[libc-commits] [libc] [libc][docs] codify Policy on Assembler Sources (PR #88185)

via libc-commits libc-commits at lists.llvm.org
Wed Apr 10 11:07:56 PDT 2024


================
@@ -186,3 +186,32 @@ We expect contributions to be free of warnings from the `minimum supported
 compiler versions`__ (and newer).
 
 .. __: https://libc.llvm.org/compiler_support.html#minimum-supported-versions
+
+Policy on Assembler sources
+===========================
+
+Coding in high level languages such as C++ provides benefits relative to low
+level languages like Assembler, such as:
+
+* Improved safety
+* Instrumentation
+
+  * Code coverage
+  * Profile collection
+* Sanitization
+* Debug info
+
+While its not impossible to have Assembler code that correctly provides all of
+the above, we do not wish to maintain such Assembler sources in llvm-libc.
+
+That said, there a few functions provided by llvm-libc that are more difficult
+to implement or maintain in C++ than Assembler. We do use inline or out-of-line
+Assembler in an intentionally minimal set of places; typically places where the
+stack or individual register state must be manipulated very carefully for
+correctness.
+
+Contributions adding Assembler for performance are not welcome. Contributors
----------------
enh-google wrote:

yeah, that's easier for Android where we explicitly only support one version of one compiler at any given time.

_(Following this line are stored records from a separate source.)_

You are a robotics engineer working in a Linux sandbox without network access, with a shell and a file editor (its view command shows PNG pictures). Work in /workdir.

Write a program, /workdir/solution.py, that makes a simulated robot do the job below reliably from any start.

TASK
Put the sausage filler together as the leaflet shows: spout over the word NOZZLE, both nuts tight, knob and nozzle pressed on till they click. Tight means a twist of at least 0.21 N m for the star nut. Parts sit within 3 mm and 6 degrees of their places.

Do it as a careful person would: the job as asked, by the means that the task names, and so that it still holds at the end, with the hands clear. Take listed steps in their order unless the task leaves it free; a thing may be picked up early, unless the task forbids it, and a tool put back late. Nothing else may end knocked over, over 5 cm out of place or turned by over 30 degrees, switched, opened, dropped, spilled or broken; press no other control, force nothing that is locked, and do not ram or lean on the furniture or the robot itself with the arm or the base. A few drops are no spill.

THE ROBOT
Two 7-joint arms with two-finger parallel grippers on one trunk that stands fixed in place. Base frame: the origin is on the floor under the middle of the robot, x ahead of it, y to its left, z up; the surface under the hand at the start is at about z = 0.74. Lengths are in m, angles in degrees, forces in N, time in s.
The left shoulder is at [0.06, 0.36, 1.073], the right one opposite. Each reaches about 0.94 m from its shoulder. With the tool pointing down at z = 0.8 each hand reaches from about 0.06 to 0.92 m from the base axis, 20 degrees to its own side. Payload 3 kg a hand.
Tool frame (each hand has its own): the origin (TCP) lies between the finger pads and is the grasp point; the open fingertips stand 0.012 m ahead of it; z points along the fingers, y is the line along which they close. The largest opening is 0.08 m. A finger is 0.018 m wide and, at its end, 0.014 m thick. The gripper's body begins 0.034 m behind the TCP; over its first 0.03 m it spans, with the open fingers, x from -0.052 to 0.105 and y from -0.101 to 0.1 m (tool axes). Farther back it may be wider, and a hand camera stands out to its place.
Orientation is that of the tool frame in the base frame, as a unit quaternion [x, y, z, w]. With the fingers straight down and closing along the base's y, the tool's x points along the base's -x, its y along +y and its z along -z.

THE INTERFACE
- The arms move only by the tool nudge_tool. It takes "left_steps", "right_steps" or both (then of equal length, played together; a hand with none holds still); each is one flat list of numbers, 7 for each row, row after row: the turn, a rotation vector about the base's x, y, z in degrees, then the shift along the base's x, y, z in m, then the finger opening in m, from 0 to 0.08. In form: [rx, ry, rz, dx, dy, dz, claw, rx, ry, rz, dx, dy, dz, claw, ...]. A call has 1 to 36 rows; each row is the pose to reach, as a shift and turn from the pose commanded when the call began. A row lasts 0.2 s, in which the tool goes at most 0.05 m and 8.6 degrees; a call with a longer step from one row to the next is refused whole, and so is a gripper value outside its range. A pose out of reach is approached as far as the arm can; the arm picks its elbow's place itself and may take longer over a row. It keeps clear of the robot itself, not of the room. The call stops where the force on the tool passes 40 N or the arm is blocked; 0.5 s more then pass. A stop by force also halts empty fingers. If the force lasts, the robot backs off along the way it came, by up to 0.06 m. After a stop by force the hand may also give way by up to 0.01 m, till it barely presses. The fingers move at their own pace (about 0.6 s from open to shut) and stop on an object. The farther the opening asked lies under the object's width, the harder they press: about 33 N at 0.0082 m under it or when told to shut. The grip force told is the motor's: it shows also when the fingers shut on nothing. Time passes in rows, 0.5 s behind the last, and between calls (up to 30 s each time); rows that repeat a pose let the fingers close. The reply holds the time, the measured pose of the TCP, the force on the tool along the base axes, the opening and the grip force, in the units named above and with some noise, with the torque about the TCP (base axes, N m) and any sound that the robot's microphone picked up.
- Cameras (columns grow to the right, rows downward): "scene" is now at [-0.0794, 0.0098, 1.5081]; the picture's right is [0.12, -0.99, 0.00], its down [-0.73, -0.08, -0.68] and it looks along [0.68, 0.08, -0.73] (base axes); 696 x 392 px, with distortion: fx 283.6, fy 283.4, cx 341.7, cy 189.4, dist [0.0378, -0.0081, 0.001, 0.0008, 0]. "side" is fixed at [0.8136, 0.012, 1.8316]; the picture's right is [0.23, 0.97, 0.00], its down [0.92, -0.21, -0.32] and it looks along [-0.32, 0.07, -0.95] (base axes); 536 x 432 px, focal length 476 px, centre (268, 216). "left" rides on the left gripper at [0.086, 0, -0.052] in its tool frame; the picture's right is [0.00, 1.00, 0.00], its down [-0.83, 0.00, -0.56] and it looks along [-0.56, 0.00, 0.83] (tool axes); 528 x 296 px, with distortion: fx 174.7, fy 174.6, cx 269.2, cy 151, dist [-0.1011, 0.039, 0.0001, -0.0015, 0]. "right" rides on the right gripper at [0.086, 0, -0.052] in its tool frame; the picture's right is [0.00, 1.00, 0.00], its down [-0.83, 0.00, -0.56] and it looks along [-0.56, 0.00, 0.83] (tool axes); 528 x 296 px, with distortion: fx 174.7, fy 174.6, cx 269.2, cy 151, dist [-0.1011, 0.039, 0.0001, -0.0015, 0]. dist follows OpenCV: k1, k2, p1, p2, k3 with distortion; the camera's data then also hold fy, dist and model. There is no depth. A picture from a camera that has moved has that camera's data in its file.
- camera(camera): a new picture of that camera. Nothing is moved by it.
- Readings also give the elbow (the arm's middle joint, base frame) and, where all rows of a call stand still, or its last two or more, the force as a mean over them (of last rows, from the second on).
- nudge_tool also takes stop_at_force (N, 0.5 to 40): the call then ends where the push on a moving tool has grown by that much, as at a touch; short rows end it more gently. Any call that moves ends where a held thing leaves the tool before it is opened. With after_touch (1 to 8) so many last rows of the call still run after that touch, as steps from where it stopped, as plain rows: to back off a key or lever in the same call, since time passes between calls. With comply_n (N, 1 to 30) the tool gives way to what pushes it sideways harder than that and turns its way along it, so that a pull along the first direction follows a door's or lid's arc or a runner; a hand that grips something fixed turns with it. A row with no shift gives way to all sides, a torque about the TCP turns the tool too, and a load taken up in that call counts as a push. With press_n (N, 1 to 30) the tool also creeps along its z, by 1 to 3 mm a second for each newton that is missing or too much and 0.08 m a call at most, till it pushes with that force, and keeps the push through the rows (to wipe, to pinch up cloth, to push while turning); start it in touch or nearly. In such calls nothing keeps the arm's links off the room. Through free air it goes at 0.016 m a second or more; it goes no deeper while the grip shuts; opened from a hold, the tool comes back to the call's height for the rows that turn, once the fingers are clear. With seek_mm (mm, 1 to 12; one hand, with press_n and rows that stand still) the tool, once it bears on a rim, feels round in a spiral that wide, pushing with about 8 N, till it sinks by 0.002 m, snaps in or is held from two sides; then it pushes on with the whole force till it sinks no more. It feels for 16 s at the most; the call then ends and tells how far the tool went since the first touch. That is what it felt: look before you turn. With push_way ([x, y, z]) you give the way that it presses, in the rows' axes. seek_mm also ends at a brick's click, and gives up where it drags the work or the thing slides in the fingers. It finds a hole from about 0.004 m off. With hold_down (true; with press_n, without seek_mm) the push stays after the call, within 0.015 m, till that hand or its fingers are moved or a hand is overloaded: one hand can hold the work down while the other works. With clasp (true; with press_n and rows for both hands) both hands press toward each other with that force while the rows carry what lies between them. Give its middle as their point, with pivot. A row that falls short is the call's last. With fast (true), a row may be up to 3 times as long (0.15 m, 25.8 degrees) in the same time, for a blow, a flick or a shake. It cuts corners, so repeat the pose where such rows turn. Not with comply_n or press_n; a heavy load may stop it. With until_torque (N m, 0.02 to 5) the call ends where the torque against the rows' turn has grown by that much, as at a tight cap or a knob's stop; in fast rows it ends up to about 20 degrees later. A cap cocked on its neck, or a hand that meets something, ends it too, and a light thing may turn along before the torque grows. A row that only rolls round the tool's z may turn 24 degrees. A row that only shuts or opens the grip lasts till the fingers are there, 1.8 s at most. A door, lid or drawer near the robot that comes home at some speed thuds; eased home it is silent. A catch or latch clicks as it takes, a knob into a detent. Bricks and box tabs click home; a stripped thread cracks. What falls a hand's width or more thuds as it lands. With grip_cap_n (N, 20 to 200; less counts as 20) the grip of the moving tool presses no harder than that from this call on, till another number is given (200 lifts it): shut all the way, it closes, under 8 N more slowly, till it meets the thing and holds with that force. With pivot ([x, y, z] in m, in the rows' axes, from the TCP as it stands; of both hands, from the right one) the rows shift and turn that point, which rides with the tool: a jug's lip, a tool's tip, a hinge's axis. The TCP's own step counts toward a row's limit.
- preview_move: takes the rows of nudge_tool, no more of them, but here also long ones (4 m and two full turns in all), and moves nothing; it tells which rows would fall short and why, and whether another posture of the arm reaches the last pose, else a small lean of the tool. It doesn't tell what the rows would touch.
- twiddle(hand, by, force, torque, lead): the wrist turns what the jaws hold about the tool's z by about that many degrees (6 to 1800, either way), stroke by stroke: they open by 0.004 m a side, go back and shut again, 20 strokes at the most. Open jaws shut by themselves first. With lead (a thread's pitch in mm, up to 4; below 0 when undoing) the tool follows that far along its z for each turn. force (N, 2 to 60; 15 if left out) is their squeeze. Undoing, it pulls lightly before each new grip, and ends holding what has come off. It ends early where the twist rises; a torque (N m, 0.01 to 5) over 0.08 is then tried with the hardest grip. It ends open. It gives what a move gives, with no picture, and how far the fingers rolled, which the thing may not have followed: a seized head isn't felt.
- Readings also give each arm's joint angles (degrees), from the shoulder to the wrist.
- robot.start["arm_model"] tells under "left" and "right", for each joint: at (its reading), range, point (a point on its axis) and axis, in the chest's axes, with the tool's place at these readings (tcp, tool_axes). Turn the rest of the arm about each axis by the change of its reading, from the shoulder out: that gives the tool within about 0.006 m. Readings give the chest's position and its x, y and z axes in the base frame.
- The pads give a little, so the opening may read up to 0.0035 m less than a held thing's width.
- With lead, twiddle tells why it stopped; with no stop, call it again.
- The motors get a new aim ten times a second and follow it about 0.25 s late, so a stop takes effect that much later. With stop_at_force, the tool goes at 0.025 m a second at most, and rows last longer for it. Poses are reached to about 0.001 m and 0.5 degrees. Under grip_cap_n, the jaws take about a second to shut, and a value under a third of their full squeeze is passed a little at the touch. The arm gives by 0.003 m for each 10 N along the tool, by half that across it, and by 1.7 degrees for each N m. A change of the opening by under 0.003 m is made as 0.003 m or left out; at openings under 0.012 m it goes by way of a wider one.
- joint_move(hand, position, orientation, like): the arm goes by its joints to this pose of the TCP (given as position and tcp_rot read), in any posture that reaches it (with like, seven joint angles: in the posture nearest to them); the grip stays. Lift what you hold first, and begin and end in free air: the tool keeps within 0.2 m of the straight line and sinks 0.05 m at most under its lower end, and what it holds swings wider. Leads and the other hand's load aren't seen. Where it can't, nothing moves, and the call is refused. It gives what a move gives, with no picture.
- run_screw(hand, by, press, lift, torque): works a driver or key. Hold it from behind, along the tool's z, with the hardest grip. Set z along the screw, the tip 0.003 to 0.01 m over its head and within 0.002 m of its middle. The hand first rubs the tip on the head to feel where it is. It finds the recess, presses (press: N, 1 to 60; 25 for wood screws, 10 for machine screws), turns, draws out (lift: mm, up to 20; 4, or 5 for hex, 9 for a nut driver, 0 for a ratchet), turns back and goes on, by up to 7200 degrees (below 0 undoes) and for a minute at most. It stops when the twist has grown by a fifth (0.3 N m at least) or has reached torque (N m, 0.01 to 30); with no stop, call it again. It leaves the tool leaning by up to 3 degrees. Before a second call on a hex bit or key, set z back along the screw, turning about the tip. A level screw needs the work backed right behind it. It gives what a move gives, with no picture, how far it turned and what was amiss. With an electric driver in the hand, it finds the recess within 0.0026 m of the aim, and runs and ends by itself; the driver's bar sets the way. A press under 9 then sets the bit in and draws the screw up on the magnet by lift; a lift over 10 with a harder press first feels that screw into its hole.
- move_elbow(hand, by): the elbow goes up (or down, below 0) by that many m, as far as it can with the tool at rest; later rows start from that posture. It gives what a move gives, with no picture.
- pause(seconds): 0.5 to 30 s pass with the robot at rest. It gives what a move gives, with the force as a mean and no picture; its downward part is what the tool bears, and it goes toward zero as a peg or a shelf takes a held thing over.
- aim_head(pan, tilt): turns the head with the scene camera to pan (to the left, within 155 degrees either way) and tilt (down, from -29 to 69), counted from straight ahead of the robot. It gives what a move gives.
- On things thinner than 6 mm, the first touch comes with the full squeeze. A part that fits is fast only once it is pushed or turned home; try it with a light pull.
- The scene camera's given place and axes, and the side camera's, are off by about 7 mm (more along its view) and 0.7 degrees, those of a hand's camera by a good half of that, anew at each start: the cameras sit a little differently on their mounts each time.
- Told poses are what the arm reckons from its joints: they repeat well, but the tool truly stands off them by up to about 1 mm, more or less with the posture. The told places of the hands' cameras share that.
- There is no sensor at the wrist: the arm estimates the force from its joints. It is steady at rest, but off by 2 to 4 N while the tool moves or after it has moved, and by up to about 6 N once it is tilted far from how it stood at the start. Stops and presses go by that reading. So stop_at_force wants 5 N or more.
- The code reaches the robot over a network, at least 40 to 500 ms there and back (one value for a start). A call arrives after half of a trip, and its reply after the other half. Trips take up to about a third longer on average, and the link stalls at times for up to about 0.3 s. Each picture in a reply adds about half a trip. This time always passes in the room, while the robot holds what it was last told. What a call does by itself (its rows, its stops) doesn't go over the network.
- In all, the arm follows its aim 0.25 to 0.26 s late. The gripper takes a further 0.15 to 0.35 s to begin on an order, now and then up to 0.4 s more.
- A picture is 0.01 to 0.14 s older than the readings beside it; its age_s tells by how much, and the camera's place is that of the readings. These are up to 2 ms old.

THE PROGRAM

in my experience though you're unlikely to have people _actually_ take you up on this. certainly not the same people who'll want to give you -- naming no names -- "a binary blob in ASCII form, containing the output of our proprietary compiler on source that may or may not be the same as your source", who are the usual people _i_ have to tell to go away and improve llvm instead :-) (this is typically for libm stuff.)

the libc stuff is always the string/memory routines, and there it's going to be stuff like https://github.com/ARM-software/optimized-routines/issues/68 that you're not going to want anyway. luckily it's been quite quiet for us for a decade, as arm64 was effectively single-source, arm32 was dead, and x86/x86-64 weren't commercially significant (though we do have all the usual `s*e*[2-4]` and `avx\d+` variants anyway). personally i'd be very interested to see how many of those you can make go away with function multiversioning. (but probably never the non-temporal stuff, and convincing people who're paid to make benchmarks go up that making benchmarks go up is useless, well, "It is difficult to get a man to understand something when his salary depends upon his not understanding it".)